Je dois à Gérard Prévost cette merveille de “non-sense”, où l’absurde finit par se multiplier par lui-même. C’était, me dit-il, l’une des plaisanteries les plus en vogue parmi les membres du Grand Orchestre du Splendid (dont il est l’un des fondateurs). Pour désigner quelqu’un qui s’exprime mal, on le compare donc à un maître de notre langue, et on arrive à signifier le contraire de ce qu’on dit…

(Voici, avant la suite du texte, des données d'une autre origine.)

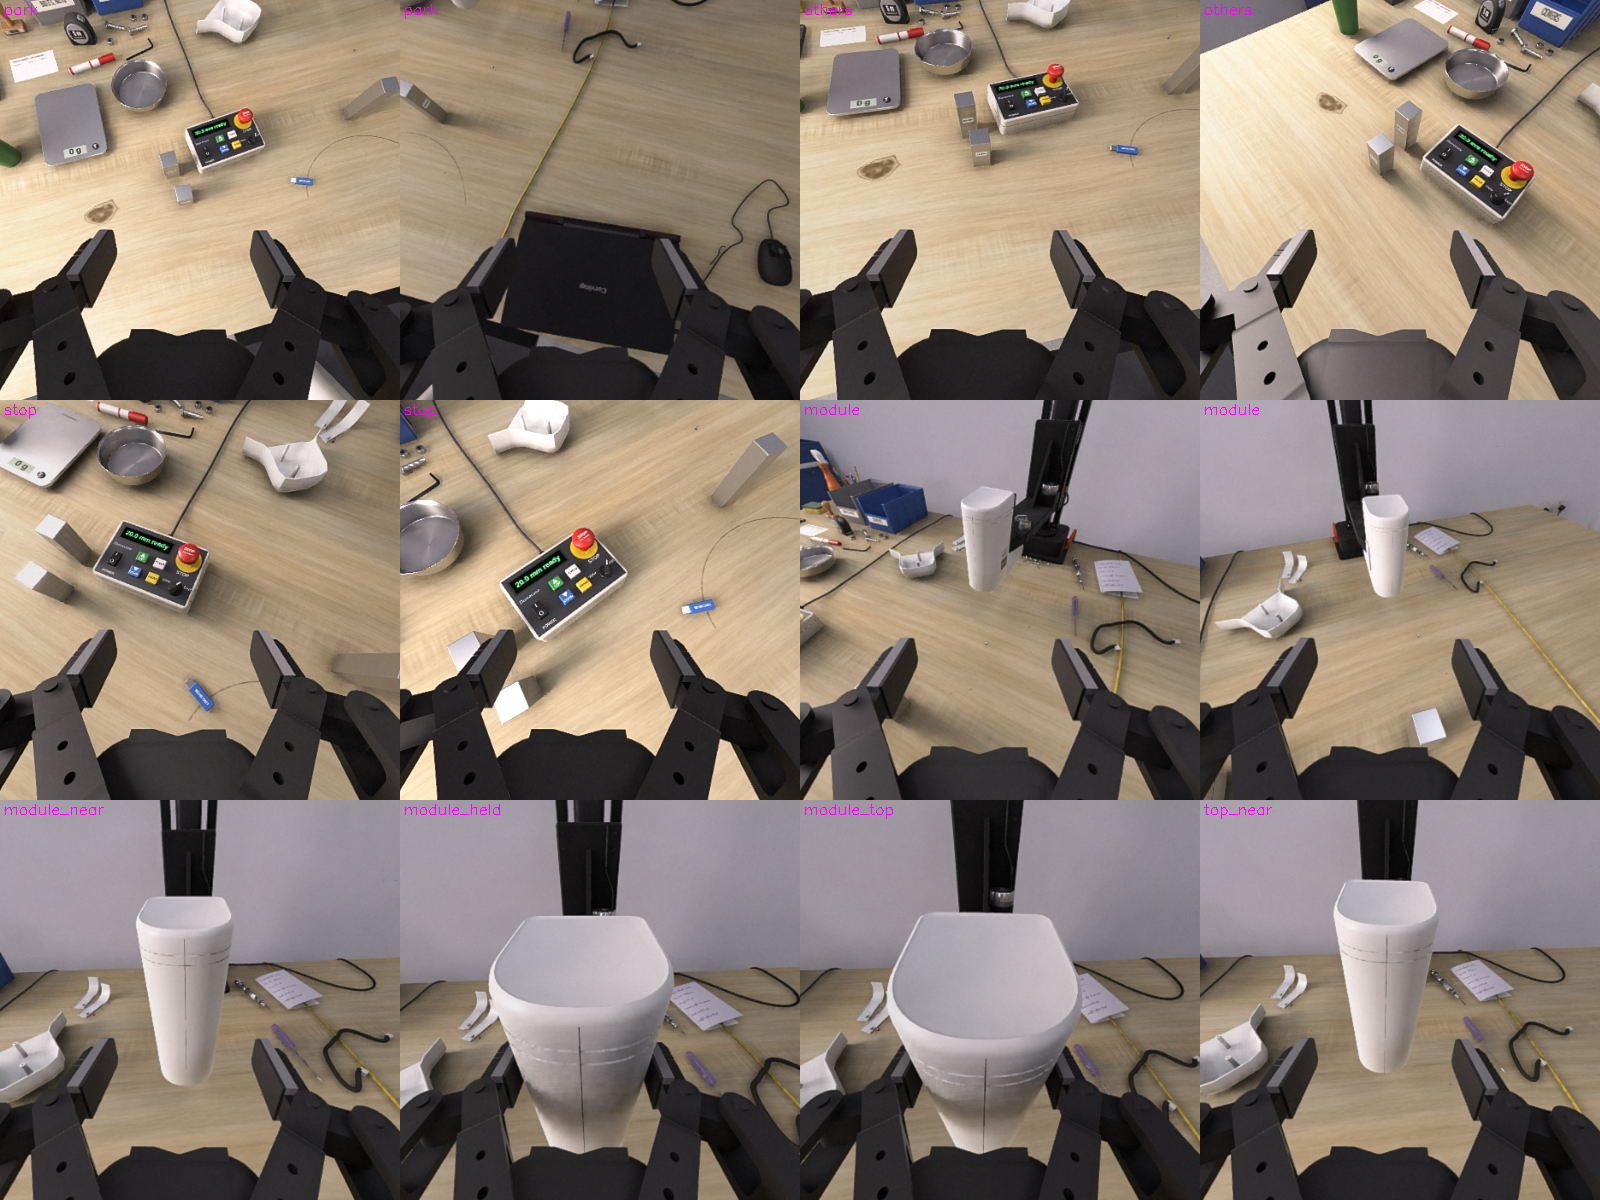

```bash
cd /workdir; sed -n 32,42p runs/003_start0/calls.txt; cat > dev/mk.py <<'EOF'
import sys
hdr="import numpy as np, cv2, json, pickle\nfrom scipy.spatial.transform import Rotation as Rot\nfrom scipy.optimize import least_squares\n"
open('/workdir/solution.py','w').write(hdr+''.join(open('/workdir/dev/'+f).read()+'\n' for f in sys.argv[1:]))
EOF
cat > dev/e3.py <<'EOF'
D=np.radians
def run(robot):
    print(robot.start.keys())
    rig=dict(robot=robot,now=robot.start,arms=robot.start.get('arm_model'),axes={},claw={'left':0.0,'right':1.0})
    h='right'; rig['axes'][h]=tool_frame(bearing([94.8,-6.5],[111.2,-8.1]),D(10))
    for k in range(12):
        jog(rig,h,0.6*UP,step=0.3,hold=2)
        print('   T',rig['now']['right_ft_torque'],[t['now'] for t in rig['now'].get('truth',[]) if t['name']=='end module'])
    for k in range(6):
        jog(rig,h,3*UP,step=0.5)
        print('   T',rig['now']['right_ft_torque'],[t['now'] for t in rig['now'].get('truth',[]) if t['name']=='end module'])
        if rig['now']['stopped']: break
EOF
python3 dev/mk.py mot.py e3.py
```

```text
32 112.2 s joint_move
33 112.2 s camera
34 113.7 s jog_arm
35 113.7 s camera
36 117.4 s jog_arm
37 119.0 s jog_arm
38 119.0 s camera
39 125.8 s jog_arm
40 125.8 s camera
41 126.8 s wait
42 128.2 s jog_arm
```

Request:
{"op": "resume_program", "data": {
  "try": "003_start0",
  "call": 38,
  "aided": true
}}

Petite explication à l’usage de mes lecteurs qui ne saisiraient pas la subtilité de la blague : l’expression d’origine, “parler français comme un basque espagnol” – c’est-à-dire baragouiner un français infâme, je ne sais pourquoi les basques espagnols ont cette réputation -, devient par assimilation phonétique “parler français comme une vache espagnole” (ce qui renforce le propos). En poussant encore d’un cran, et en substituant Marcel Pagnol à “vache espagnole”, on atteint à cette grandiose et paradoxale formulation. La langue de Marcel Pagnol devient le degré zéro de la langue de Molière.
Notons qu’au Spendid, ils sont allés encore plus loin : l’assimilation “vache” et Marcel Pagnol étant acquise, et les vaches étant connues pour pisser dru, ils disaient, les jours de mauvais temps: “Il pleut comme Marcel Pagnol”.
En revanche, dire que l’on parle anglais comme Marcel Pagnol serait malvenu, puisque la profession de celui-ci était d’enseigner cette langue. Reste à savoir si son accent méridional faisait bon
ménage avec les intonations propres à nos voisins d’Outre-Manche.